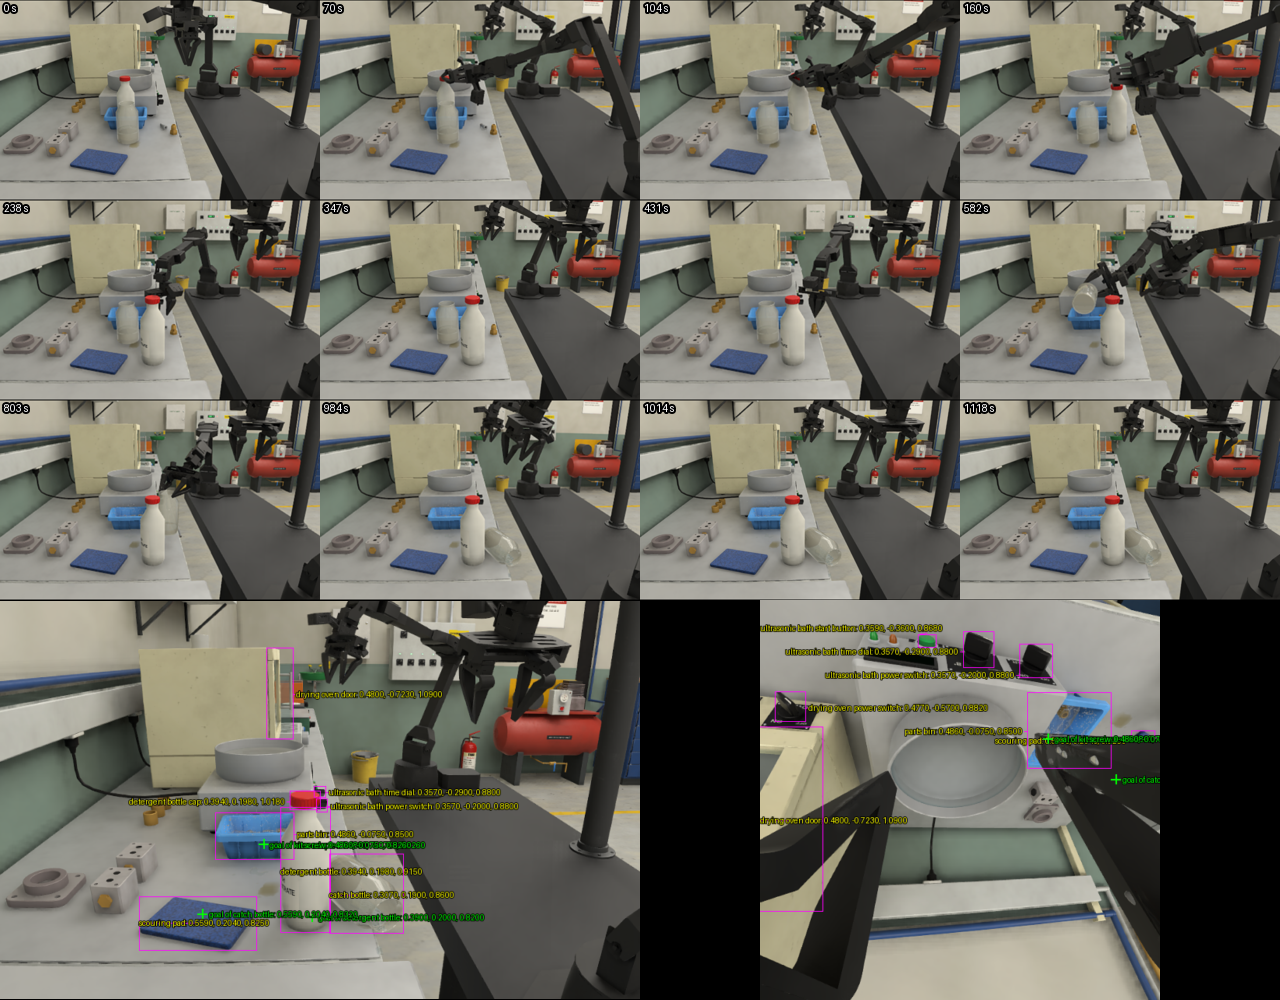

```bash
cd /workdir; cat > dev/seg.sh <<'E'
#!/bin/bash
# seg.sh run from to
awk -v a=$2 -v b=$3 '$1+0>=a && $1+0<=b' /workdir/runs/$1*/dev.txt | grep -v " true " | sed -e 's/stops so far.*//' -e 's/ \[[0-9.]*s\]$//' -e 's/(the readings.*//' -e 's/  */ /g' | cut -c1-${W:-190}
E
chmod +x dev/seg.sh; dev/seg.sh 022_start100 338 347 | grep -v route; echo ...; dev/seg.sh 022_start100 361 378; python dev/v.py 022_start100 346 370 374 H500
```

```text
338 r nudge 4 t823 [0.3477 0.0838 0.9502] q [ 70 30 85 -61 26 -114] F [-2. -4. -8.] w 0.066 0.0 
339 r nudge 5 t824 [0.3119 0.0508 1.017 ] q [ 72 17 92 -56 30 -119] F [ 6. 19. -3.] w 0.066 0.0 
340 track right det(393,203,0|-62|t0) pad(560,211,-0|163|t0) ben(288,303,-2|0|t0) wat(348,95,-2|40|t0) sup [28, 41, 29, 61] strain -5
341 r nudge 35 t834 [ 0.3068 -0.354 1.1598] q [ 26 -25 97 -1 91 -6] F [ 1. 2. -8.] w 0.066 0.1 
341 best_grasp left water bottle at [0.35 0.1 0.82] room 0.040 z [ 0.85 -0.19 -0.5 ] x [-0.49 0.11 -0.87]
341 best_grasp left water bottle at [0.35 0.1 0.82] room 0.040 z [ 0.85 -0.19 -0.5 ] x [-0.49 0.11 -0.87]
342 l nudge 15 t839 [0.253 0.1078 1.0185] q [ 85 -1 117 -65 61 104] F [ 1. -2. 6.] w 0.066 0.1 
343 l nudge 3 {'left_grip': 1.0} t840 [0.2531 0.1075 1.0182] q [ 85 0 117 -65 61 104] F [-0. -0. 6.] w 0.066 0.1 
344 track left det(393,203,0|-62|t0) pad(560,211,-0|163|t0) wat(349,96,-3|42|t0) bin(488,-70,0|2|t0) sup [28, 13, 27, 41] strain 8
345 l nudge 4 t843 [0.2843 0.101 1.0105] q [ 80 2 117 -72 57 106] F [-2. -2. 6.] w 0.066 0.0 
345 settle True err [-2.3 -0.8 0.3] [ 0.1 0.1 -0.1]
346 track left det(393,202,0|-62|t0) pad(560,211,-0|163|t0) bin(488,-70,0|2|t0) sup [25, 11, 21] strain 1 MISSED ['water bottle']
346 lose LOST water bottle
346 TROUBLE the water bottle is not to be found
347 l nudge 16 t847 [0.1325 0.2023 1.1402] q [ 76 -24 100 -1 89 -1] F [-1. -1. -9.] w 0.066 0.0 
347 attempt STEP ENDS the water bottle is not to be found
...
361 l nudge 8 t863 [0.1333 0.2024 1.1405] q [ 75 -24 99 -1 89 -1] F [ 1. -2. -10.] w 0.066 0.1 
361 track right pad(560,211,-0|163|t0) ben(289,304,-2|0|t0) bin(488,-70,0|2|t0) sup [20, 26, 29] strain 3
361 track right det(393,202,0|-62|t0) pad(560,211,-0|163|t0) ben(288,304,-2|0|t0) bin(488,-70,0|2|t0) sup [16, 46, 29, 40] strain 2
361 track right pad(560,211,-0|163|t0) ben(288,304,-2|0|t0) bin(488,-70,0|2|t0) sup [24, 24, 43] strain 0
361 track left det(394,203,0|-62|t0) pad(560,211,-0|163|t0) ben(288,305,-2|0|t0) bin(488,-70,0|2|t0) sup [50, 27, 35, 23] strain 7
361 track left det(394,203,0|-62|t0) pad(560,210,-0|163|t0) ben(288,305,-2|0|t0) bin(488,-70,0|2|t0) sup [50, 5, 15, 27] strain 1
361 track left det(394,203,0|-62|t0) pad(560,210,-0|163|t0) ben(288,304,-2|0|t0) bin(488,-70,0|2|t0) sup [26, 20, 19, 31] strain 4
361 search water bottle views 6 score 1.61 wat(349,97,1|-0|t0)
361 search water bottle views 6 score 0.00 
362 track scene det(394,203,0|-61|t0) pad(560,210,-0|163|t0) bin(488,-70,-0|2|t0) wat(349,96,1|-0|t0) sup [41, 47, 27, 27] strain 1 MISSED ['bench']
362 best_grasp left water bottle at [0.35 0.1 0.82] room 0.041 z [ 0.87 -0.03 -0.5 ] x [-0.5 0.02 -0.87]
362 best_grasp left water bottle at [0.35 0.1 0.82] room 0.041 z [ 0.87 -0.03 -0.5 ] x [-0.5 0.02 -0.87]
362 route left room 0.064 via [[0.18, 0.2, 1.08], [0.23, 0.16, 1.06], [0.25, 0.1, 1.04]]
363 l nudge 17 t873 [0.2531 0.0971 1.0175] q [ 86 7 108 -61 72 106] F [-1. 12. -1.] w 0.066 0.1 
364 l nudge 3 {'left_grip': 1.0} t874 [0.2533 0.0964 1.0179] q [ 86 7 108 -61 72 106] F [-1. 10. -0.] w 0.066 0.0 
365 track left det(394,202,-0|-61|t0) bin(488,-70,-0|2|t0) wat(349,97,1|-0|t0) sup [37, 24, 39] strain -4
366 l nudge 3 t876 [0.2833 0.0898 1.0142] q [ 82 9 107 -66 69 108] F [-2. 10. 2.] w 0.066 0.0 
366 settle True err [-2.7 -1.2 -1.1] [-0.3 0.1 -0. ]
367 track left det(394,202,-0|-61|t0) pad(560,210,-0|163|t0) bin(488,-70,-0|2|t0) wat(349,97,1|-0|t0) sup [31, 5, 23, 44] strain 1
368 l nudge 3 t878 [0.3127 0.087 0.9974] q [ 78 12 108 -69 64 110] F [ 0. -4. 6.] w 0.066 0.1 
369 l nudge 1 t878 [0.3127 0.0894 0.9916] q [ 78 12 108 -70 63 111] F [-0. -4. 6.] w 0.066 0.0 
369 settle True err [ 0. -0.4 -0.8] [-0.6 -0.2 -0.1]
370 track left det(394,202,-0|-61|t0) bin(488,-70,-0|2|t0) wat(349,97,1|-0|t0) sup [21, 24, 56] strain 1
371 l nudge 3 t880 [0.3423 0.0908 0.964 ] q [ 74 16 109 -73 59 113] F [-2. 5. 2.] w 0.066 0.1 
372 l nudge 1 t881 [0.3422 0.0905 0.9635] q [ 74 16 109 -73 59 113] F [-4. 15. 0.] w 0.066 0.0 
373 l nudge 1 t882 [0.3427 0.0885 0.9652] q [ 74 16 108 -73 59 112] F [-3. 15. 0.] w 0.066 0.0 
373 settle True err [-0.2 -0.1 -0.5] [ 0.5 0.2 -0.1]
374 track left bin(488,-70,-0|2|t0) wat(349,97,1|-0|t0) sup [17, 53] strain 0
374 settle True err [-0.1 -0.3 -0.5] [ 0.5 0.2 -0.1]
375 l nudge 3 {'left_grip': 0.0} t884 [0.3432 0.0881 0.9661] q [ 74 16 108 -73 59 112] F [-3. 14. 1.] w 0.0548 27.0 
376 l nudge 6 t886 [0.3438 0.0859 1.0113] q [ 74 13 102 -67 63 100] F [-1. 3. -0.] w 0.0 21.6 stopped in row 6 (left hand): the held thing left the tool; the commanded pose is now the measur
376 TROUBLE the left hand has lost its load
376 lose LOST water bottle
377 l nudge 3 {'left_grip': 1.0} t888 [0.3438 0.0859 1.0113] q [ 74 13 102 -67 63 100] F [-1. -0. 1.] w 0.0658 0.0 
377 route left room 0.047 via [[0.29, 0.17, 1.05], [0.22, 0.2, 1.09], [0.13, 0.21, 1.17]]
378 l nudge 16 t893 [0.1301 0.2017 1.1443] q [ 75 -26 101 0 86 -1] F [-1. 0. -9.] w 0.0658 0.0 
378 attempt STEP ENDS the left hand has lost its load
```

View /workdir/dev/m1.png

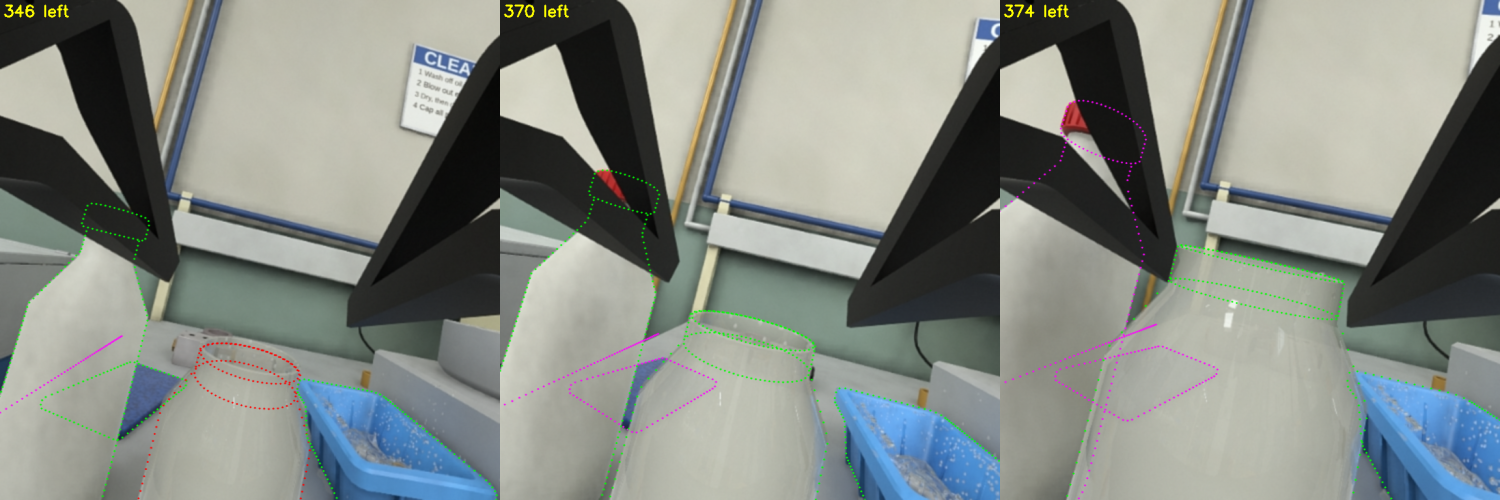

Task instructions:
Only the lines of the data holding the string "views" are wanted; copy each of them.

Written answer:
361 search water bottle views 6 score 1.61 wat(349,97,1|-0|t0)
361 search water bottle views 6 score 0.00 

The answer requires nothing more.